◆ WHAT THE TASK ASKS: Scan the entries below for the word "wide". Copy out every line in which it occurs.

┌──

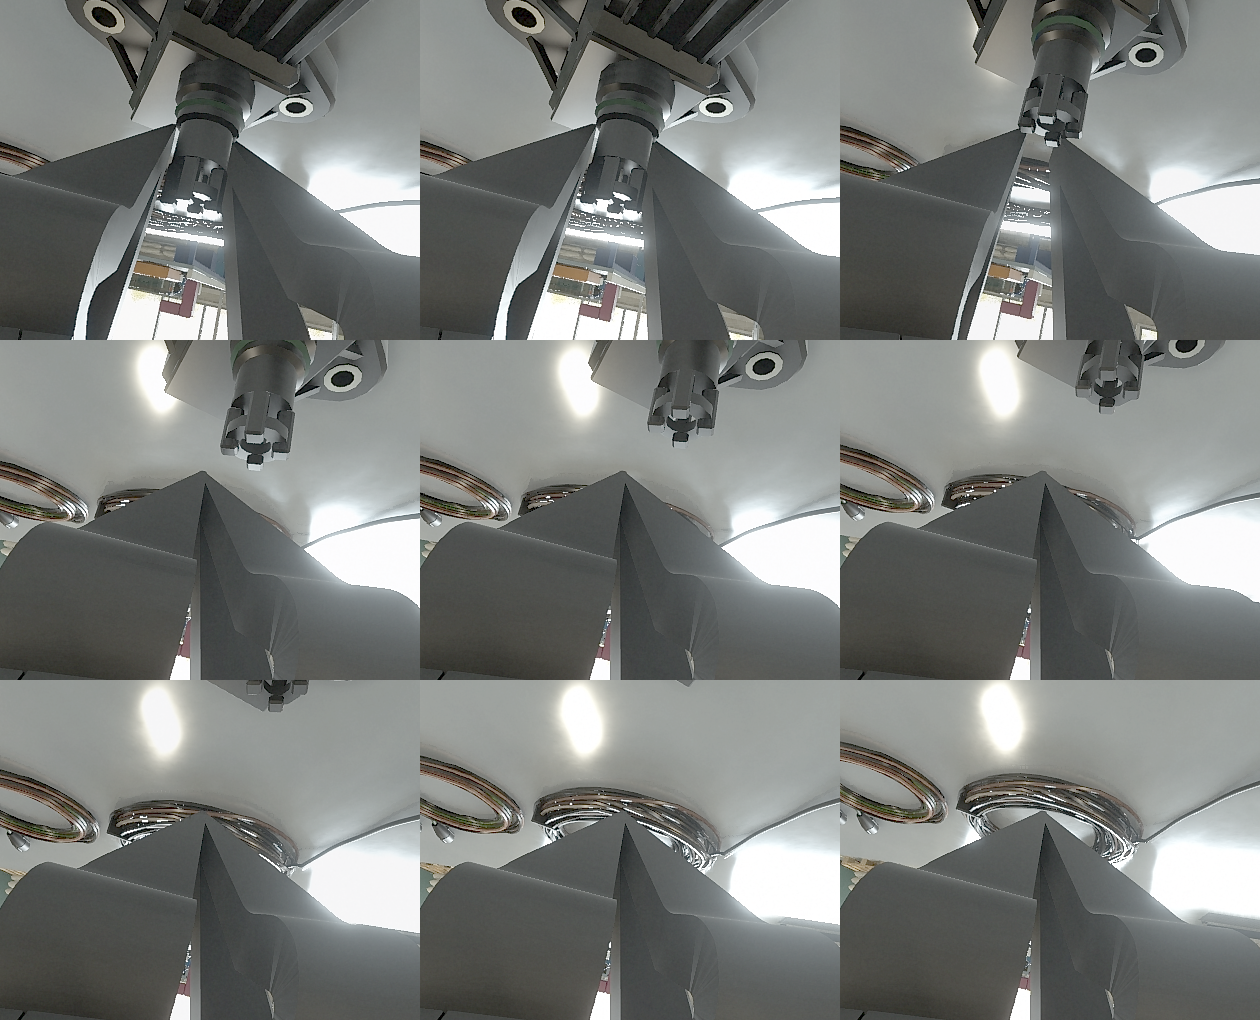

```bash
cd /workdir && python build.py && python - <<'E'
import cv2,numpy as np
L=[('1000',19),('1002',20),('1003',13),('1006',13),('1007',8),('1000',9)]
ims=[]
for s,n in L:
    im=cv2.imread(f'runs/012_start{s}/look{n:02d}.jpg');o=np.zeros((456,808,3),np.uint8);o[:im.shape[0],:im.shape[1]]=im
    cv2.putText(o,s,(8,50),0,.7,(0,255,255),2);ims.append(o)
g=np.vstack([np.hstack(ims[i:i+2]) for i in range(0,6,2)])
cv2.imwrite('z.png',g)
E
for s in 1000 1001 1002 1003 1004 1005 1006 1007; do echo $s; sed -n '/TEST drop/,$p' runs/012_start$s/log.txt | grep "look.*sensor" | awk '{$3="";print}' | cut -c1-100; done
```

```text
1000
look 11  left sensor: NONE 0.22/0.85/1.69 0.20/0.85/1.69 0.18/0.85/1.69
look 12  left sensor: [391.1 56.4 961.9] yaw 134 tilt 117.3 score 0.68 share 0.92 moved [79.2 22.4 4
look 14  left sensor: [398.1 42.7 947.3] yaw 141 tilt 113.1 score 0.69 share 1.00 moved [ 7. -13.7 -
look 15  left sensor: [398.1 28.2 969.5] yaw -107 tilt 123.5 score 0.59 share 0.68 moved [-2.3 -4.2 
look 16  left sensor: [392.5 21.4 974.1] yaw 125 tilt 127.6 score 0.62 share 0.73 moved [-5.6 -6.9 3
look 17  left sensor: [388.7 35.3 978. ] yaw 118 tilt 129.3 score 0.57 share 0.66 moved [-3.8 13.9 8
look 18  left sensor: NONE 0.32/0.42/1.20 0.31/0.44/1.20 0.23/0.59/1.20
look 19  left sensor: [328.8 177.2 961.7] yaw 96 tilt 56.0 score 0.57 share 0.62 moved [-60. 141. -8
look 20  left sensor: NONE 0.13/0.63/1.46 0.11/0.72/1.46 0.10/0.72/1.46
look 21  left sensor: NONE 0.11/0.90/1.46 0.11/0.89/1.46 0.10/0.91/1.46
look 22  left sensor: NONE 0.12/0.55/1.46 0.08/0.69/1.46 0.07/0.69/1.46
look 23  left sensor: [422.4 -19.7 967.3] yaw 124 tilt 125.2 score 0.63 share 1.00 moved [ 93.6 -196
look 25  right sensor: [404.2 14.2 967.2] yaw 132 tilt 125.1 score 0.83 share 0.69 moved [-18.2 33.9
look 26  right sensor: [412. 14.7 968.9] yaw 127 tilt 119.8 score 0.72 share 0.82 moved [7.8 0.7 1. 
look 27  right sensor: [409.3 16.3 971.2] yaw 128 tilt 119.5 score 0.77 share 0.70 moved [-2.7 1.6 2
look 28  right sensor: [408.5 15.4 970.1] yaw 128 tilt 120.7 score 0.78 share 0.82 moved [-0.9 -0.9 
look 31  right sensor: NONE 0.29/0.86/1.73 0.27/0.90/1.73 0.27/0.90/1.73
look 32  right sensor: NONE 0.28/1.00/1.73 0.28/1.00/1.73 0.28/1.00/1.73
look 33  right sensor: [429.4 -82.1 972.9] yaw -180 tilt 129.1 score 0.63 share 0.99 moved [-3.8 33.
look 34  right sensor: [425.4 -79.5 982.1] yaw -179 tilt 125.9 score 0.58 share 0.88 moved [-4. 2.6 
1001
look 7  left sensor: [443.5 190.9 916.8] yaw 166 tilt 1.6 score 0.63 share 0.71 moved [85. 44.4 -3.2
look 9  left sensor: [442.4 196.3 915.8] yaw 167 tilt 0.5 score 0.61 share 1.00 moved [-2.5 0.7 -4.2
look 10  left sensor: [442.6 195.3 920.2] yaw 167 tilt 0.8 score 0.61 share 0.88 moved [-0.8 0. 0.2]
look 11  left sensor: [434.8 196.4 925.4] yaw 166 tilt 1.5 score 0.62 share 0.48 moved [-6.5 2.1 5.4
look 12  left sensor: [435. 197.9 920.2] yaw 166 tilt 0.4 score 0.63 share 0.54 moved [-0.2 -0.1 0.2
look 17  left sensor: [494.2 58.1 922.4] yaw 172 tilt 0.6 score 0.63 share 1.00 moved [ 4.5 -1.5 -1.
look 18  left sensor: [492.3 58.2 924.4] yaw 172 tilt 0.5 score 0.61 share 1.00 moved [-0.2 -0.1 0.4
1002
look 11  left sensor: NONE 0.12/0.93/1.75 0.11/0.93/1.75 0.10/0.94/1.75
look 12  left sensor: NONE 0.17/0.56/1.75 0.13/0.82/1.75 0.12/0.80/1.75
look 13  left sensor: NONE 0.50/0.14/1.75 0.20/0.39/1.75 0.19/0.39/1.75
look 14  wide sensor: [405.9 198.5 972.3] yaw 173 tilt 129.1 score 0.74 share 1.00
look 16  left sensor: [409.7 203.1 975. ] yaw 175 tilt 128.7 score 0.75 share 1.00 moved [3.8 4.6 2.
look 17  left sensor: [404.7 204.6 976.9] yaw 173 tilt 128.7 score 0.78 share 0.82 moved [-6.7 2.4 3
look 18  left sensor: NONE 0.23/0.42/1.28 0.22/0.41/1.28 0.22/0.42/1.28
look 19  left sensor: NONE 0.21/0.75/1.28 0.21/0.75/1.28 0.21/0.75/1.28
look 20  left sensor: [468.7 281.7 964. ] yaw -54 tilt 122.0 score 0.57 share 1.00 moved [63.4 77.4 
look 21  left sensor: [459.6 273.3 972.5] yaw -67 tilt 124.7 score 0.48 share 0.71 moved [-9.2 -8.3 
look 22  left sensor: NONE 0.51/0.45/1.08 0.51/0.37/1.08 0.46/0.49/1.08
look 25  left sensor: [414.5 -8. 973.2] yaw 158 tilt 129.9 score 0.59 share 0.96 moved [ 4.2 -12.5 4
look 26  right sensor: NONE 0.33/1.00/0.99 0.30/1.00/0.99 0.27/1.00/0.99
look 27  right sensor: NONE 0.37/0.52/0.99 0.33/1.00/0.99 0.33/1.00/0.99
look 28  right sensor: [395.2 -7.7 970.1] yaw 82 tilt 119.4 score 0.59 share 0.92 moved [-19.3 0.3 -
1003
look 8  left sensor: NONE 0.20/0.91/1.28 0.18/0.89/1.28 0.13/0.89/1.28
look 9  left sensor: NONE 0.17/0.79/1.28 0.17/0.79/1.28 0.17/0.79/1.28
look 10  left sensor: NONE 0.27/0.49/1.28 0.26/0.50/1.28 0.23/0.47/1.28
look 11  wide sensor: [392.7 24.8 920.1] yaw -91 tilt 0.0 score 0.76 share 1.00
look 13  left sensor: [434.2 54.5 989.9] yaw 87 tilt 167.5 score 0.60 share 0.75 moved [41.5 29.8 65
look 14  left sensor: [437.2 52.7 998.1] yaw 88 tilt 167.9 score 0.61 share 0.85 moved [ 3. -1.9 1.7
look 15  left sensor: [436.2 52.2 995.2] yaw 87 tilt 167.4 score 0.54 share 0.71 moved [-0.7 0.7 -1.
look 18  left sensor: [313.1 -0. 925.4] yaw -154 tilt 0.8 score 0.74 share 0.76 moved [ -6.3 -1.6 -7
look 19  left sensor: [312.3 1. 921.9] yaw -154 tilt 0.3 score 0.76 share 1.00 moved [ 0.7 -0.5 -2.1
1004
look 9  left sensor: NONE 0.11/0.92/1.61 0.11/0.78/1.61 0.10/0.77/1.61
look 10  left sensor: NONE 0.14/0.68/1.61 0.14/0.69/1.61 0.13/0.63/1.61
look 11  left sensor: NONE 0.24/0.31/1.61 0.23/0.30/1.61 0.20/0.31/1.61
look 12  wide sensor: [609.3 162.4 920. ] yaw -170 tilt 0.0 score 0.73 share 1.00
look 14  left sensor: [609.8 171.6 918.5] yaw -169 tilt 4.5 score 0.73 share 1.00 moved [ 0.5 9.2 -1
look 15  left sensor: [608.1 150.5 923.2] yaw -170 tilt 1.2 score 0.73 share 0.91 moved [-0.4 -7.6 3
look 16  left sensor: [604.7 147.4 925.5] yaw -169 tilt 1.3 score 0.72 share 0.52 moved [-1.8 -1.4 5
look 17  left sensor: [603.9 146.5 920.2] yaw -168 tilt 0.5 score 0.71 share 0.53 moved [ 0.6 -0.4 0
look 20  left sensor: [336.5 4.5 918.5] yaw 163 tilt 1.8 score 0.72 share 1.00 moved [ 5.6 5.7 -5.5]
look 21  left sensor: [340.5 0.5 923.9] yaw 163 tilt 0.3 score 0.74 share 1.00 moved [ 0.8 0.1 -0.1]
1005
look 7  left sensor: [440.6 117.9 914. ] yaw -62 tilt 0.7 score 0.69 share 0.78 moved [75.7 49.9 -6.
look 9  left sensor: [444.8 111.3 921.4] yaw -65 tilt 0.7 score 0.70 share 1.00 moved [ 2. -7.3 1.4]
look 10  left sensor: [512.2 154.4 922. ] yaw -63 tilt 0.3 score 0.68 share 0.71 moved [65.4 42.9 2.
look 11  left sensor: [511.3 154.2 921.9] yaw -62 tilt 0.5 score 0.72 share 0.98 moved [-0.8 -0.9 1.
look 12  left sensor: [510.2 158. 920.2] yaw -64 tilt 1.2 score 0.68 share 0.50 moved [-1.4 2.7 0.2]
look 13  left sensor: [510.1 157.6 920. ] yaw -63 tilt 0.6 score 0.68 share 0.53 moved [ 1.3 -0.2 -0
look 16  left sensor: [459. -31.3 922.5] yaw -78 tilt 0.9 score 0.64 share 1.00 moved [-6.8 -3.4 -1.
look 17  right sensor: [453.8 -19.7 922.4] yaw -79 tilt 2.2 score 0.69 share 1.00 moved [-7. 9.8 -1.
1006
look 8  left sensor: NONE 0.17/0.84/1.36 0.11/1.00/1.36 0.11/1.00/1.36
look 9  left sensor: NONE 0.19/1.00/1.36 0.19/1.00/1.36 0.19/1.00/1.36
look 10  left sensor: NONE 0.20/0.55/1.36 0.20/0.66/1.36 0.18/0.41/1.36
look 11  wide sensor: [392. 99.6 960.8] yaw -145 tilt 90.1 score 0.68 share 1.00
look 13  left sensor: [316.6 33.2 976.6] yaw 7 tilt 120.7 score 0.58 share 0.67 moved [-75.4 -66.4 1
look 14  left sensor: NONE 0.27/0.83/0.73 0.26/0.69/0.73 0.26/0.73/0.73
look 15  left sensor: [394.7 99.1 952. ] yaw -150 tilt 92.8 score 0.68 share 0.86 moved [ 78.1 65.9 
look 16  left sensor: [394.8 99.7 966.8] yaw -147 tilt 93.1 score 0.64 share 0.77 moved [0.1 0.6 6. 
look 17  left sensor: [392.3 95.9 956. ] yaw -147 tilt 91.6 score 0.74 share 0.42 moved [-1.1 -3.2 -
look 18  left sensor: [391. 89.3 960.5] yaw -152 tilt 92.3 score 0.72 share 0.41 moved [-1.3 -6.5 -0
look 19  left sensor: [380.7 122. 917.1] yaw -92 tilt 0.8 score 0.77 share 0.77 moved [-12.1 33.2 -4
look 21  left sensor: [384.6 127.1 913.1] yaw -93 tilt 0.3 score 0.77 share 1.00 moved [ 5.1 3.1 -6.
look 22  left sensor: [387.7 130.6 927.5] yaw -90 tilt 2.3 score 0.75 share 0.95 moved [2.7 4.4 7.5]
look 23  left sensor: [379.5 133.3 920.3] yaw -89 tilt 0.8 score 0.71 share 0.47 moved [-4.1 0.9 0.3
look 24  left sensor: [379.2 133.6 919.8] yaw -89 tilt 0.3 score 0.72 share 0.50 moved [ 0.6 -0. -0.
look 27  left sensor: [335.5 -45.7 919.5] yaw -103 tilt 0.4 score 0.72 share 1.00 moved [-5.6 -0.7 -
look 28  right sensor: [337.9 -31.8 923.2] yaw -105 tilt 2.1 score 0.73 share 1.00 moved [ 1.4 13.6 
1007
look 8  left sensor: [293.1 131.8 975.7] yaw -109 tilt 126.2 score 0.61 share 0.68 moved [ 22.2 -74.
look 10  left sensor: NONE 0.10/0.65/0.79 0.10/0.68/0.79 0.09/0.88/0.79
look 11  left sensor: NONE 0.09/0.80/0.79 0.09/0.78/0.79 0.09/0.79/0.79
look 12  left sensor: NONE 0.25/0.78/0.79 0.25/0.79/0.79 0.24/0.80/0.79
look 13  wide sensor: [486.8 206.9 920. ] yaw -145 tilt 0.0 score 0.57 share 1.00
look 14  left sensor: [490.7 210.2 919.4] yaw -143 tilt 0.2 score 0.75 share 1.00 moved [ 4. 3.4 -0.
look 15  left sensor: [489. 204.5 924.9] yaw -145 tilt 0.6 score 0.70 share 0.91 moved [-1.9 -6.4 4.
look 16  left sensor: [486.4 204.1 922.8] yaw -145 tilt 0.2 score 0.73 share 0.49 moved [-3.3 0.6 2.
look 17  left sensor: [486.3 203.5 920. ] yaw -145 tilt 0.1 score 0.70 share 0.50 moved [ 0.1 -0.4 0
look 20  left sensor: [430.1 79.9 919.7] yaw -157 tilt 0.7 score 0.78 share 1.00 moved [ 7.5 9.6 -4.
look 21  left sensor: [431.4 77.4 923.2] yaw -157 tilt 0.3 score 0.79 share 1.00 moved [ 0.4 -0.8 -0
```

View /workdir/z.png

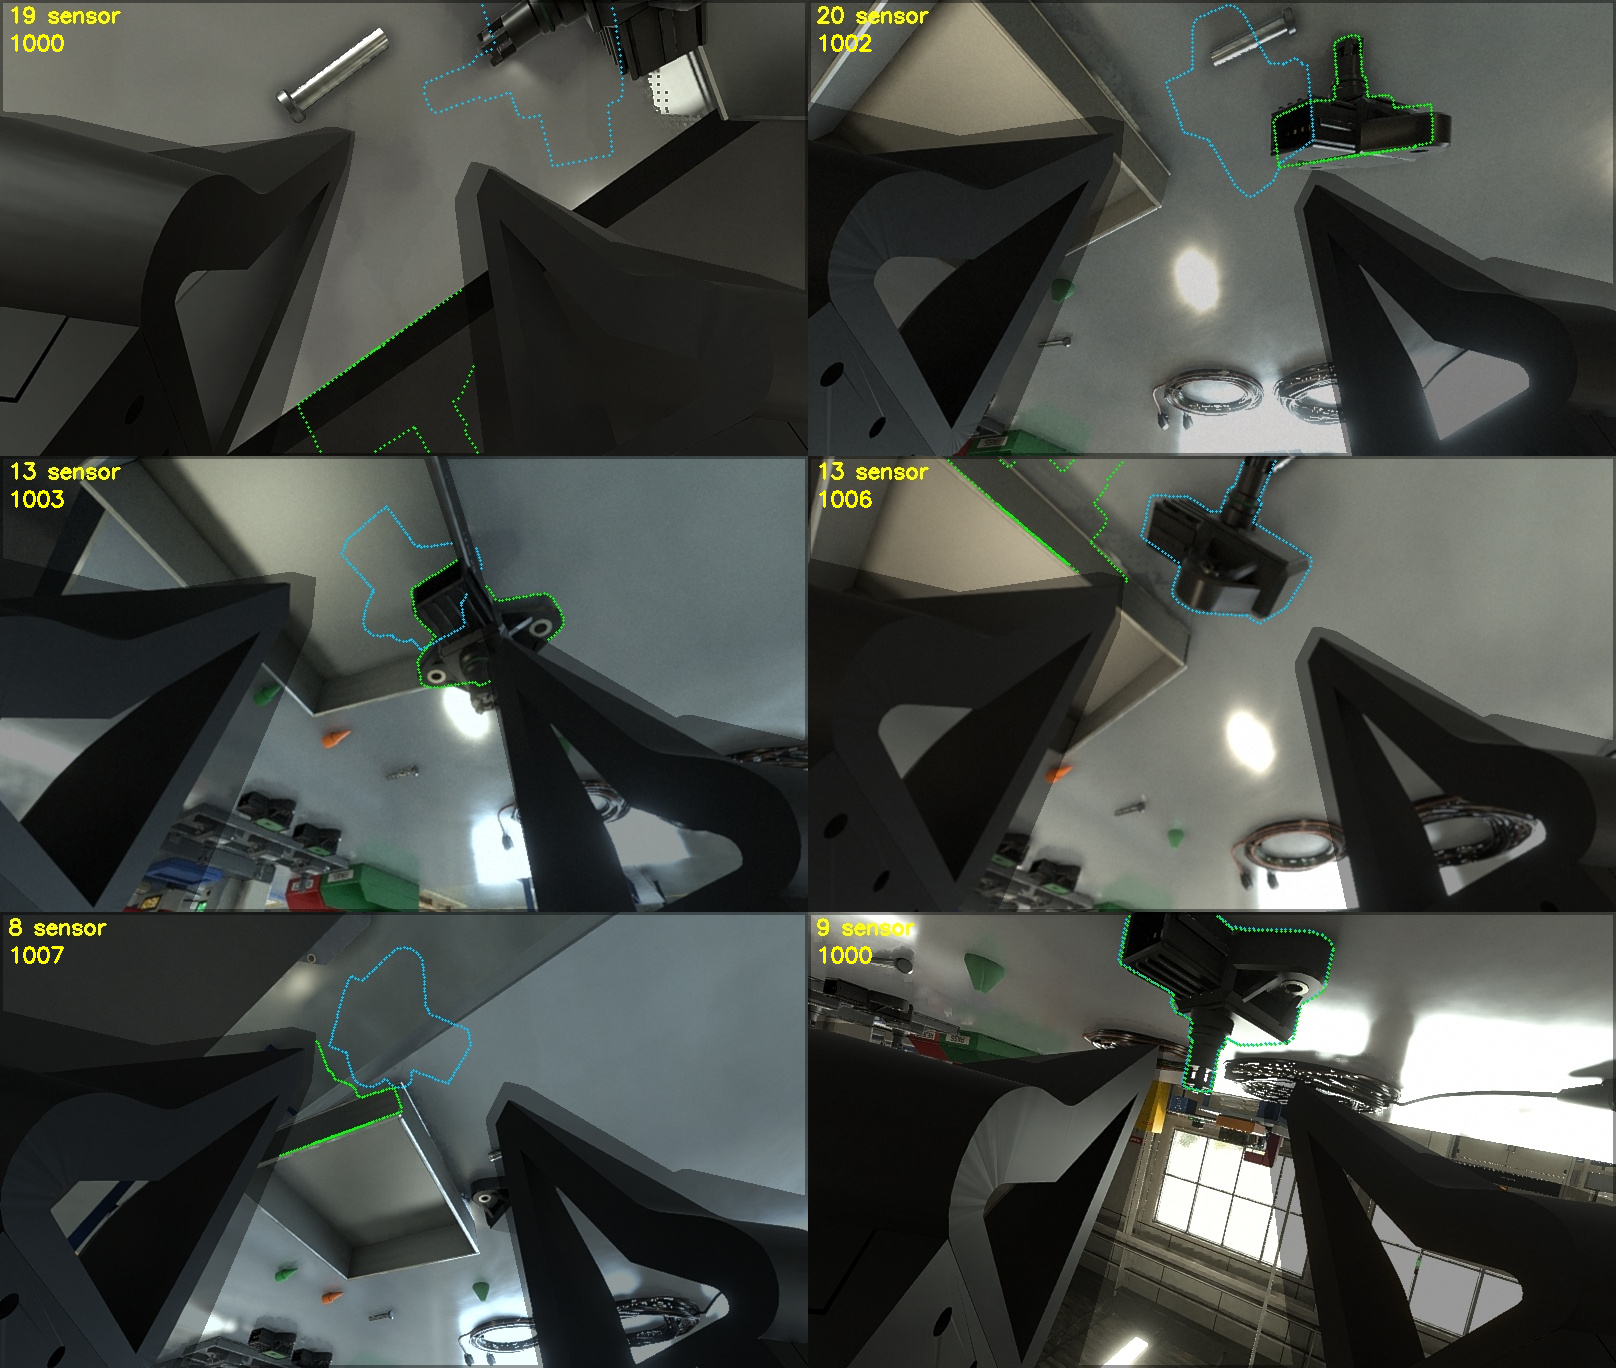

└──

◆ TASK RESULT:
look 14  wide sensor: [405.9 198.5 972.3] yaw 173 tilt 129.1 score 0.74 share 1.00
look 11  wide sensor: [392.7 24.8 920.1] yaw -91 tilt 0.0 score 0.76 share 1.00
look 12  wide sensor: [609.3 162.4 920. ] yaw -170 tilt 0.0 score 0.73 share 1.00
look 11  wide sensor: [392. 99.6 960.8] yaw -145 tilt 90.1 score 0.68 share 1.00
look 13  wide sensor: [486.8 206.9 920. ] yaw -145 tilt 0.0 score 0.57 share 1.00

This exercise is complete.